Он умер без стыда и как всегда наслаждаясь жизнью.

Несколько недель назад насельники коммуны Лири и я взяли напрокат кучу кресел-каталок и отправились на них вместе с ним в House of Blues на Сансет-Стрип. Наверное, в этом месте раньше никогда не видели пятнадцать человек на инвалидных колясках. Мы здорово провели время и, когда ехали обратно, улыбались, думая о том, что участвовали в Последнем Отгяге Тима Лири.

Мы двигались по Сансет-Стрип в западном направлении. Солнце садилось. У розового лимузина, который я взял напрокат, был откинут верх. Две девушки, те, что были веб-подружками Тима, Труди и Камилла, восседали на багажнике, как психоделические королевы на прогулке, и двигались в такт громкой фанк-музыке, которая лилась из приемника. Они обе были прекрасны. Труди выглядела как персонаж из «Нейроманта»,[13] а Камилла словно сошла с полотен Боттичелли. Легкий ветерок обвевал наши лица, а свет был того элегического свойства, которое побуждает людей думать иногда, что Лос-Анджелес, в конце концов, не самое худшее место на свете.

Тимми протянул мне распростертую пятерню, и я ответил ему хлопком. «Жизнь прекрасна!» — крикнул он, стараясь перекричать музыку. В тот момент, когда наши ладони встретились, я увидел в зеркале заднего вида, за качающимися торсами девушек, красную мигалку полицейской машины.

Вне всяких сомнений, то поведение, которое представлялось нам совершенно безопасным и комфортным, было, с точки зрения этой культуры, одним из тех опасных безумств, которые могут привести к летально-му исходу. Кроме того, я только недавно заплатил огромный штраф за то, что позволил своему другу стоять во время движения, высовываясь через люк в крыше моего автомобиля.

Коп остановил нас перед отелем «Беверли-Хиллз». Он выглядел как вожатый в лагере бойскаутов.

«Офицер, — сказал я, кивая в сторону девушек, по-прежнему восседающих на багажнике, — я знаю, что мы не правы. Но, видите ли, дело в том, что мой друг уми-рает и мы просто пытаемся его слегка развлечь». Тим-ми, не говоря ничего, кротко улыбнулся копу и кивнул, когда тот на него посмотрел.

Выглядел он ужасно, но при этом явно был счастлив.

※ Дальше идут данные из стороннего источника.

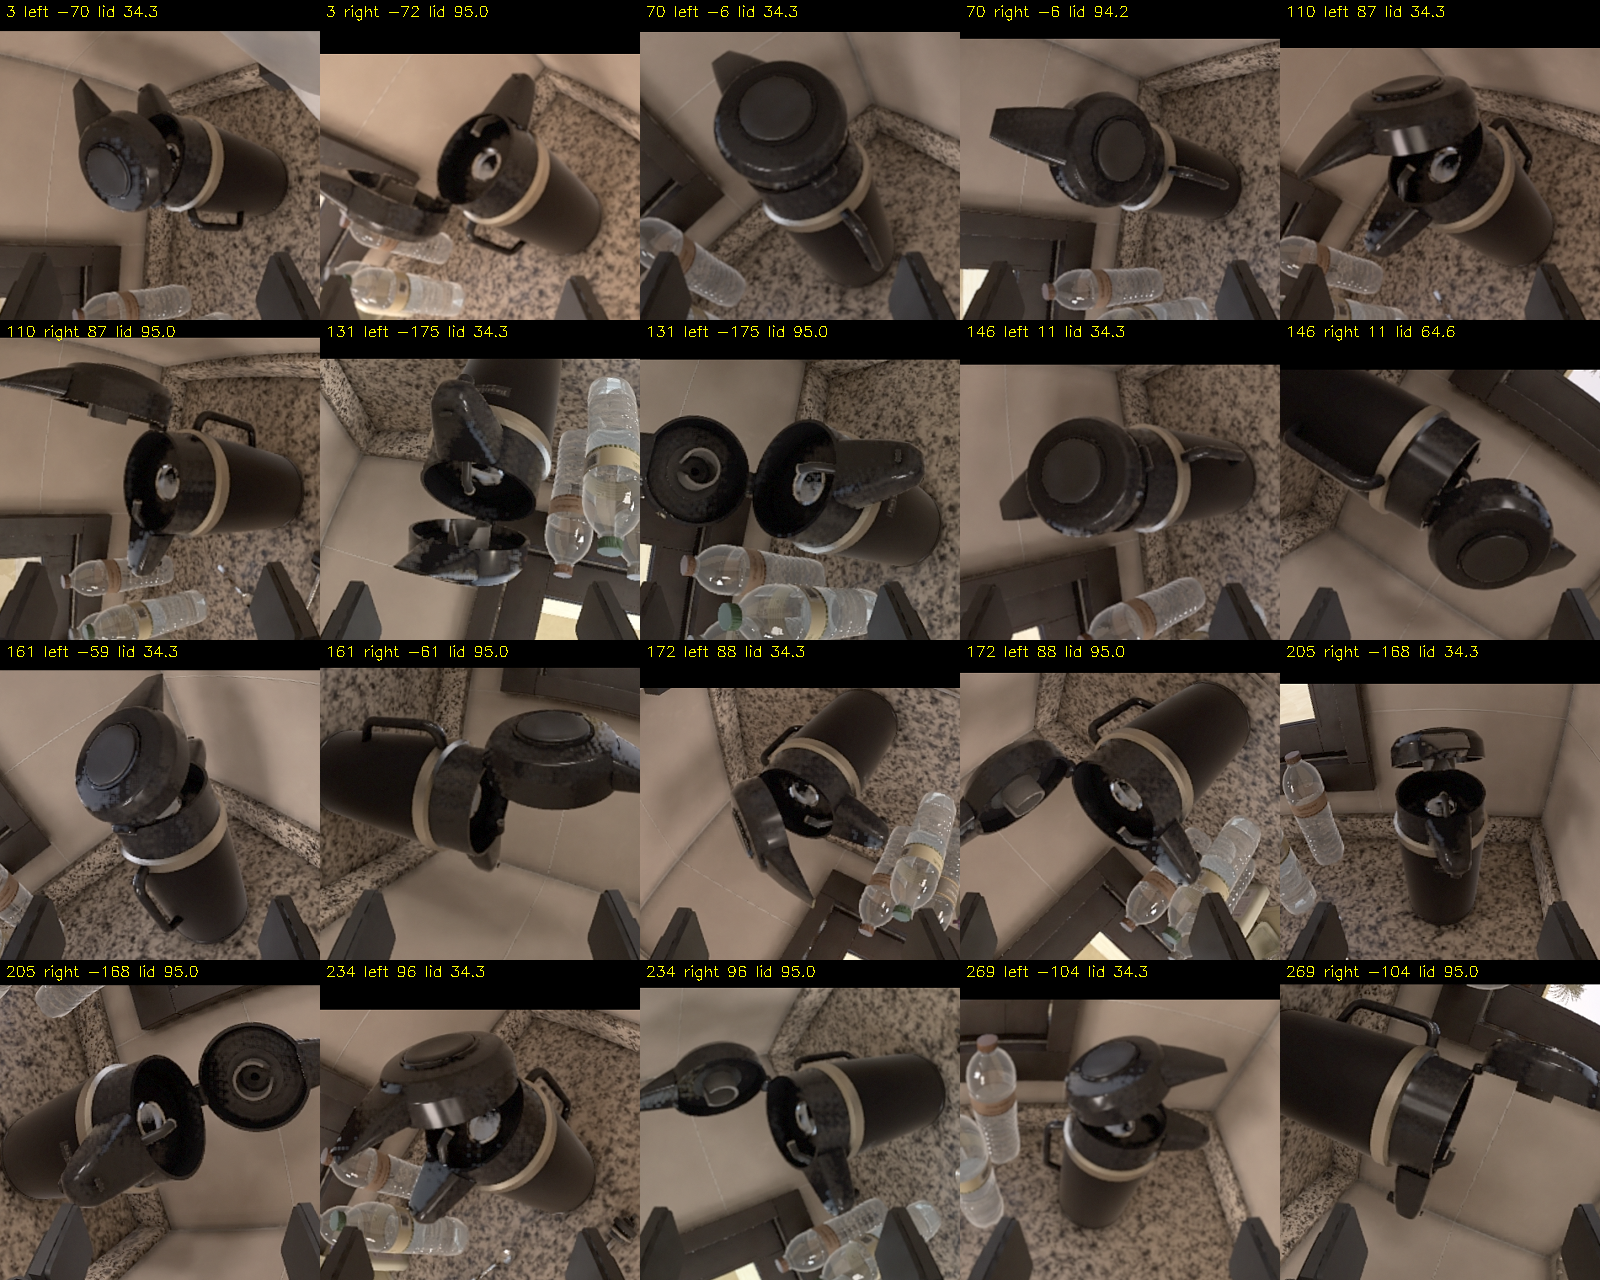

Полицейский взглянул на блаженное выражение лица обтянутого кожей черепа Тимми и потерял свой запал. «Ладно, — сказал он девушкам, — конечно, это все замечательно, но это не значит, что только потому, что он умирает, вы можете так развлекаться. Давайте, залезайте в машину и пристегивайтесь, если хотите ехать дальше». И тут я почувствовал, что смерть словно дохнула на этого парня.

За те тридцать лет, что я знал Тима Лири, я не раз испытывал благодаря ему чудесные и сногсшибательные ощущения. Он был отцом, антиотцом, подельником, и благоговейным поклонником, и служителем всего женственного, что только есть в мире. Мы любили друг друга, и у нас больше общих воспоминаний, чем у меня моих собственных. Но думаю, тот взгляд, которым Тим наградил копа, я не забуду никогда.

Он, как обычно, «сделал властям козью морду», как однажды сказал об этом Олдос Хаксли. Но он сделал это, как всегда, с большим знанием дела. И с любовью.

Америка сподобилась простить Ричарда Никсона, когда он умер. Я надеюсь, что она распространит эту амнистию и на подлинного героя, доктора Тимоти Лири.